Contrast between new bosses Ancelotti and Arteta could not be more pronounced

Separated by a few feet in the Goodison Park directors’ box, and several decades of experience on their managerial CVs, Carlo Ancelotti and Mikel Arteta viewed a drab and dour stalemate which offered little insight into which appointment will ultimately prove the right approach from these two slumping giants of the English game.

Contrast between new bosses Ancelotti and Arteta could not be more pronounced

Separated by a few feet in the Goodison Park directors’ box, and several decades of experience on their managerial CVs, Carlo Ancelotti and Mikel Arteta viewed a drab and dour stalemate which offered little insight into which appointment will ultimately prove the right approach from these two slumping giants of the English game.

For Arsenal, the appointment of a new manager has taken them down the route of unproven potential, the glamour of a former player who has learned his coaching craft at the knee of Pep Guardiola, the chosen one of the global management game.

For Everton, the option came from the other end of the scale, the 60-year-old Italian Carlo Ancelotti who returns to the country where he won the Premier League title and FA Cup nine years ago when in charge of Chelsea.

It was an appointment that was designed to make a statement by the club’s new owner Farhad Moshiri who has invested millions into Everton but failed to generate either excitement, belief, or, more importantly, results in his near-four years in control of the club.

Ancelotti was the man he quickly identified as the credible, iconic managerial figure who would instantly put Everton on the European map.

A career that has latterly featured Juventus, Milan, Chelsea, PSG, Real Madrid, Bayern Munich, and Napoli now sees Merseyside’s “other” club added to it.
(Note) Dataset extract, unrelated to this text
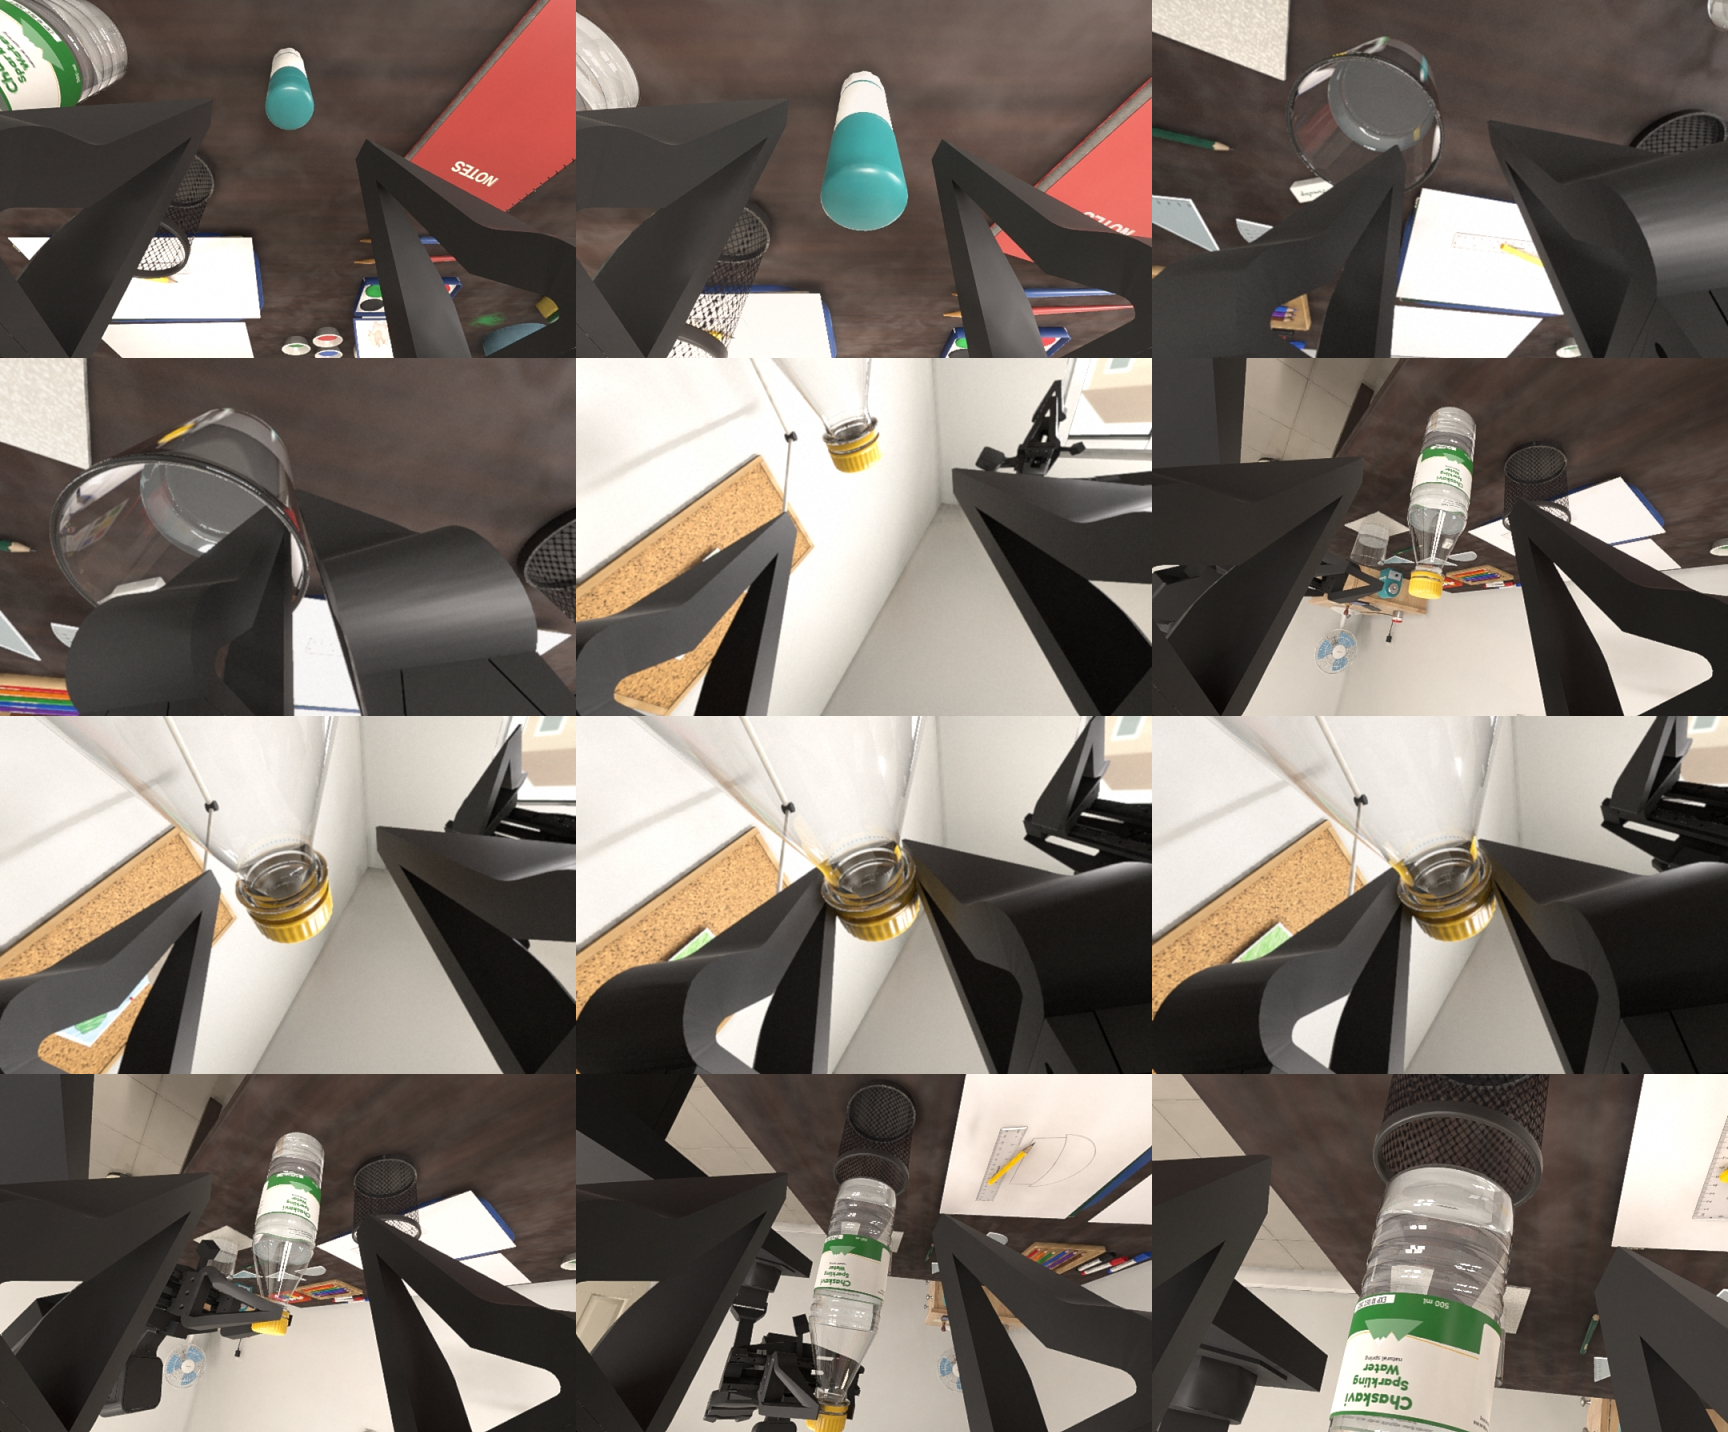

As a statement of intent and public relations exercise, this was a major coup, to have Everton lumped into such auspicious company.

Little wonder Moshiri spent so long, in terms of hours, courting Ancelotti, and so much investment in terms of the duration and remuneration for his contract, in tempting the Italian to Goodison Park.

The problems are only just beginning for Ancelotti, of course, whose first move was to announce that Duncan Ferguson will remain on his coaching staff — a no-brainer perhaps, but still a wise move given the Scot’s cult status at Goodison and the supporters’ response to his brief, but memorable, caretaker reign.

Beyond that, there are more questions than answers for Ancelotti to contend with.

He inherits a squad that has been poorly assembled by director of football Marcel Brands. There are gaping holes in areas — most notably in the striking ranks — and too many ephemeral, under-achieving players from whom Ancelotti must start to squeeze form and consistency — a list headed by Alex Iwobi and Theo Walcott.

But, as advocates of Moshiri and Ancelotti would doubtless point out, the veteran has been there and done that in the managerial game. Little he will face at Goodison will be virgin territory for him and, as his mind turned back to his last spell in English football which ended, coincidentally, at the same stadium following a 1-0 Chelsea defeat to Everton in May 2011, he was presumably already coming up with some solutions.

The contrast with Arteta is, of course, glaring. Where is the well of experience from which the 37-year-old former Arsenal favourite can draw?

Brought in by Guardiola upon his arrival at the Etihad in 2016 and instantly named as the Catalan’s assistant, Arteta’s reputation has risen — steadily at first and then meteorically over the past two seasons of unrelenting success at Manchester City.

He has been praised for his man-management skills, his tactical nous, and his ability to be a voice of reason, whispering in the ear of emperor Guardiola, keeping the often-volatile and over-emotional Catalan in check.

Arteta now faces a different set of challenges, requiring a very different skill set, as he tries to undo the decline that was evident at Arsenal long before Unai Emery made his brief, ultimately disastrous, stab at returning the club to its former glories.

This is no easy task. Years of under-investment, and downright poor business in the transfer market have seen Arsenal fall well behind the likes of Liverpool and Manchester City, and while there is some promising young talent at the Emirates, the club has also fallen behind rivals such as Tottenham and Chelsea in that department.

It was a point not lost on Tottenham’s new manager — Jose Mourinho, who else? — who could not resist the temptation to aim a sly dig at the respective appointments when quizzed about it over the weekend.

“The only point I can find, and it is for us to laugh a little bit, is that years ago the best managers were the guys with more victories and now the best is the guy with the fewest defeats,” said Mourinho.

“So, Ancelotti has three Champions Leagues, won the league in Italy, France, and England and won cups here and there — but Ancelotti has lost, I don’t know, 200 matches?

“I have lost 150-180 — Carlo is a little bit older than me. I think now it is not about how much you won, it is about the matches we didn’t lose. So, probably the best managers now are the managers with zero defeats.

“The only reason I can understand is that they look through the CVs and see guys with more defeats and guys with less defeats, so guys with less defeats are given the job. I cannot find another reason.”